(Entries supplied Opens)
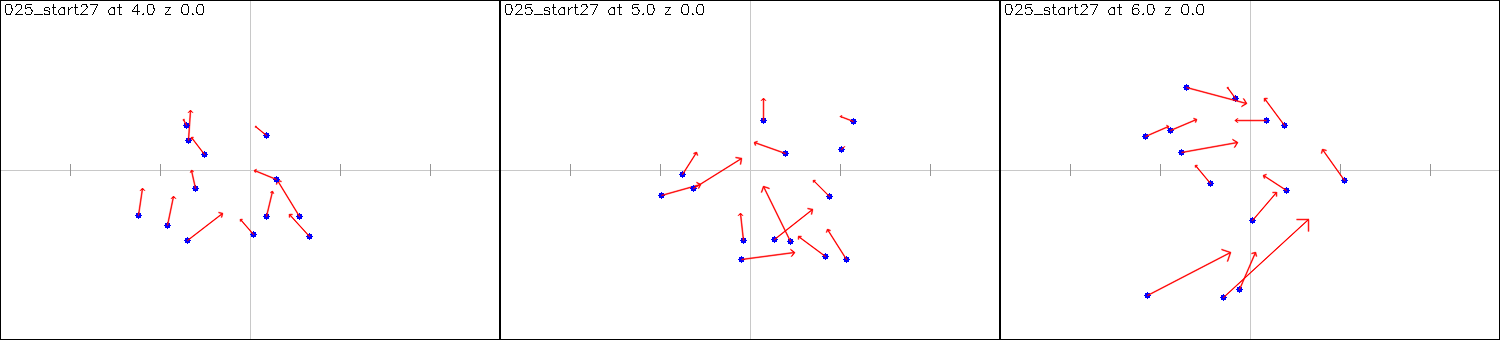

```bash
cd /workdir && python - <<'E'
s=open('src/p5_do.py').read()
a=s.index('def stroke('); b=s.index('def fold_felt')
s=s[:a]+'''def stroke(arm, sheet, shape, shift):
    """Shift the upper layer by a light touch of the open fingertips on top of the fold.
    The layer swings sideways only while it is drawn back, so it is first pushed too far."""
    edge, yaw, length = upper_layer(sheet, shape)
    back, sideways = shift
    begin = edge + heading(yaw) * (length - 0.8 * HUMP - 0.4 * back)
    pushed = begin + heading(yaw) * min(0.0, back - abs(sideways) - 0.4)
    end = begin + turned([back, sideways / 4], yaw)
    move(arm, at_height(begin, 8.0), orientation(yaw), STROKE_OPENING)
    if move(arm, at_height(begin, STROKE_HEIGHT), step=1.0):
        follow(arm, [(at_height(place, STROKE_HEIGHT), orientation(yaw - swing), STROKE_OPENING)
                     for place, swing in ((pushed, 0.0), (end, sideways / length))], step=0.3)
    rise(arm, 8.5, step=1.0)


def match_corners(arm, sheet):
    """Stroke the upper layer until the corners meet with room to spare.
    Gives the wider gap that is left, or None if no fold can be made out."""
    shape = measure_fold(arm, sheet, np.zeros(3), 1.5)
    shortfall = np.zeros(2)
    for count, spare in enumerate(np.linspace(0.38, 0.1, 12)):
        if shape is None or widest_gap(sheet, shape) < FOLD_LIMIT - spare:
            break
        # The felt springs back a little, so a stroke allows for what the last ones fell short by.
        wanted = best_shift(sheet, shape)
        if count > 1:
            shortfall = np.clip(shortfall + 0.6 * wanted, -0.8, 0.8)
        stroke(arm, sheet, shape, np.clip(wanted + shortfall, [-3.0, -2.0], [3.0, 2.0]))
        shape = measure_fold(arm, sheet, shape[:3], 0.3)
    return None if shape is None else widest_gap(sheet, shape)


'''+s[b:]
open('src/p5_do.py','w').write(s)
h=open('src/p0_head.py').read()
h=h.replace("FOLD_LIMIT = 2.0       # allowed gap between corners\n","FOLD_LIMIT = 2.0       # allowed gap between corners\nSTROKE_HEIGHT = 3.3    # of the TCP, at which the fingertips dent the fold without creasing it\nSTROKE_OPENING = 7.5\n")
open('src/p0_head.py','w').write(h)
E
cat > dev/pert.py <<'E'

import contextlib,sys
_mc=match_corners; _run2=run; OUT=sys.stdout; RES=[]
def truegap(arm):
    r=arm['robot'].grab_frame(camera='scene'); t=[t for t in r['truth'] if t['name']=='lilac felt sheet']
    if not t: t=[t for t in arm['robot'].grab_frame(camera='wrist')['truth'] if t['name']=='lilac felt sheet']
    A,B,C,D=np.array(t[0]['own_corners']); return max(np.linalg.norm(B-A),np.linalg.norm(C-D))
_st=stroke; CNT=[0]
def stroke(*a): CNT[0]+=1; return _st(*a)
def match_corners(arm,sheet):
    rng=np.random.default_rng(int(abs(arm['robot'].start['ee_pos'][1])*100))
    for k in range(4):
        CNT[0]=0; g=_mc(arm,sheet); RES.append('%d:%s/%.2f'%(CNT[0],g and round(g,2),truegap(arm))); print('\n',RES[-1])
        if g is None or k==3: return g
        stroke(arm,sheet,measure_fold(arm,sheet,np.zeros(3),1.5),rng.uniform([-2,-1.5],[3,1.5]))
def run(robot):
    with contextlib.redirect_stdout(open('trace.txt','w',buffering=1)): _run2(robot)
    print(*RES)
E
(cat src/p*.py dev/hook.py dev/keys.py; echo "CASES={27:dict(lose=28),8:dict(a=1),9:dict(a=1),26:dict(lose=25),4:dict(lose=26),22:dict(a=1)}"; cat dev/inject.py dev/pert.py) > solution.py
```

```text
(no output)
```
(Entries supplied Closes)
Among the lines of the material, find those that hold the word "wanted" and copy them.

        wanted = best_shift(sheet, shape)
            shortfall = np.clip(shortfall + 0.6 * wanted, -0.8, 0.8)
        stroke(arm, sheet, shape, np.clip(wanted + shortfall, [-3.0, -2.0], [3.0, 2.0]))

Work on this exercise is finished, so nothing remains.